There are lots of articles, infomercials, products that claim to help people learn things fast: to read, to paint, to play piano, to manage effectively, to lose weight, to get abs of steel, learn latin. However, the real secret, and it is no secret, is time and practice. How long does it take to learn to be a surgeon, or a concert pianist, or an effective teacher, or great computer programmer?

Peter Norvig, the Director of Research at Google, has the "the best job in the world at the best company in the world" and some interesting essays on line, including Teach Yourself Programming in Ten Years http://norvig.com/21-days.html. In this article, he discusses how long it takes to really master a subject. He reiterates that people learn by doing, that people learn things over time, that we are always in such a rush to learn or teach something that we don't really accomplish our goals.

I run a teacher internship program and a full semester course CHEM 570 Nanotechnology for Teachers. I don't want to train teachers to be come nanoscience researchers. It takes a minimum of 10 years+ to become a research scientist (4 years undergrad, 4-6 years in graduate school, and then postdoctoral research). It probably takes even longer become an effective high school teacher (and a lot of patience, management skills and emotional maturity). However, if we are going to spend taxpayer money on nanoscience training, I do want to make it effective. I want teachers to learn about new developments in physical science, bring these applications back to their classrooms and translate these findings into lessons where kids have real learning experiences that will help them learn scientific content, motivate them to study/do homework/pay attention in class(this is one of the real issues with American students), perhaps think about careers in science and engineering, and to become adults who are scientifically literate.
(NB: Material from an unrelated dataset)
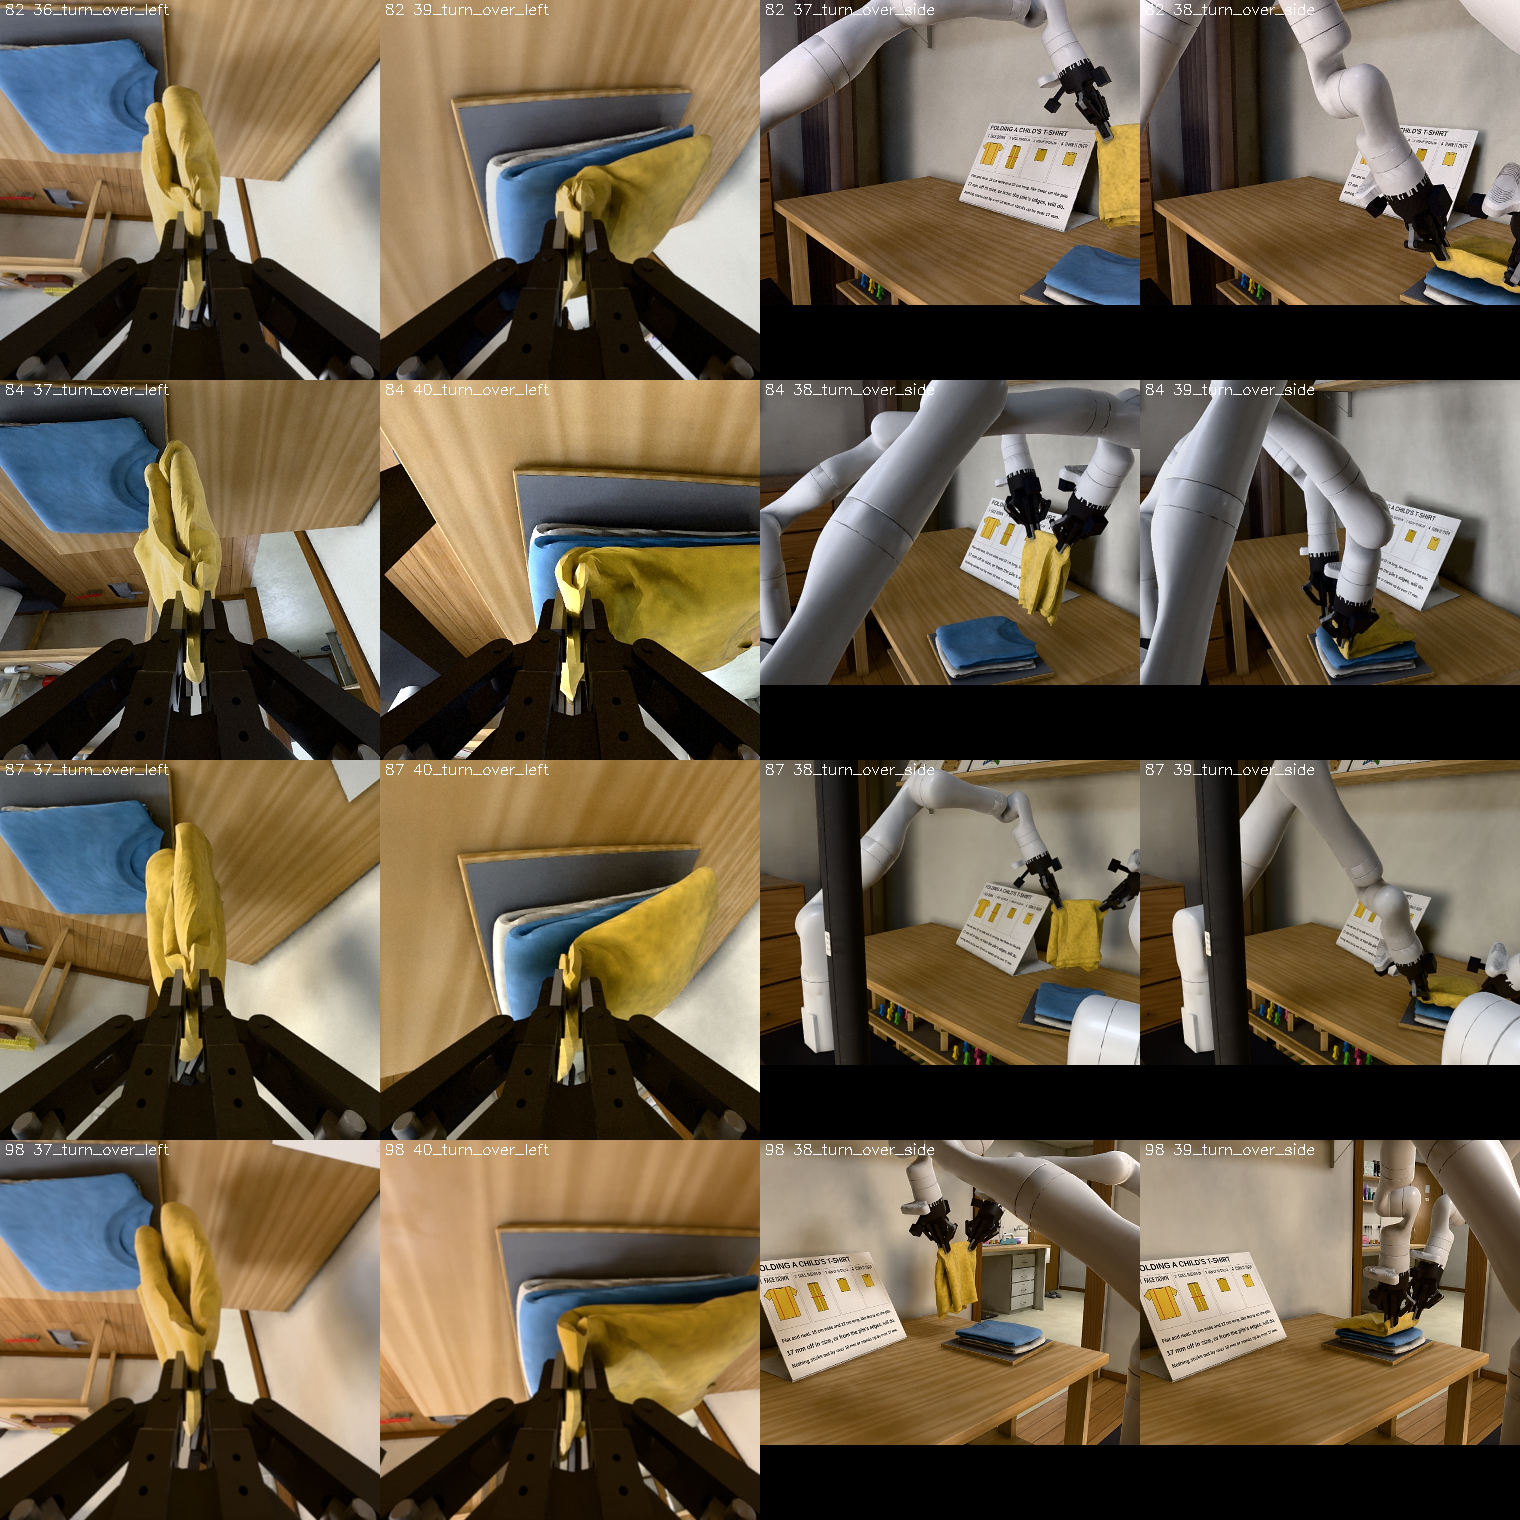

It is my belief that we need to rethink these short courses and workshops for teachers in nanotechnology. We need to slow down and engage teachers over an extended period. We need a long term commitment to teaching advanced scientific content and helping teachers use it in their classrooms. Isolated workshops may be engaging and beneficial but it is too separated from the teacher's curriculum. Just in time teaching, ie. teaching the content to the teachers, when they are teaching the subjects in their classes and making it relevant to their teaching goals, will make these programs more effective.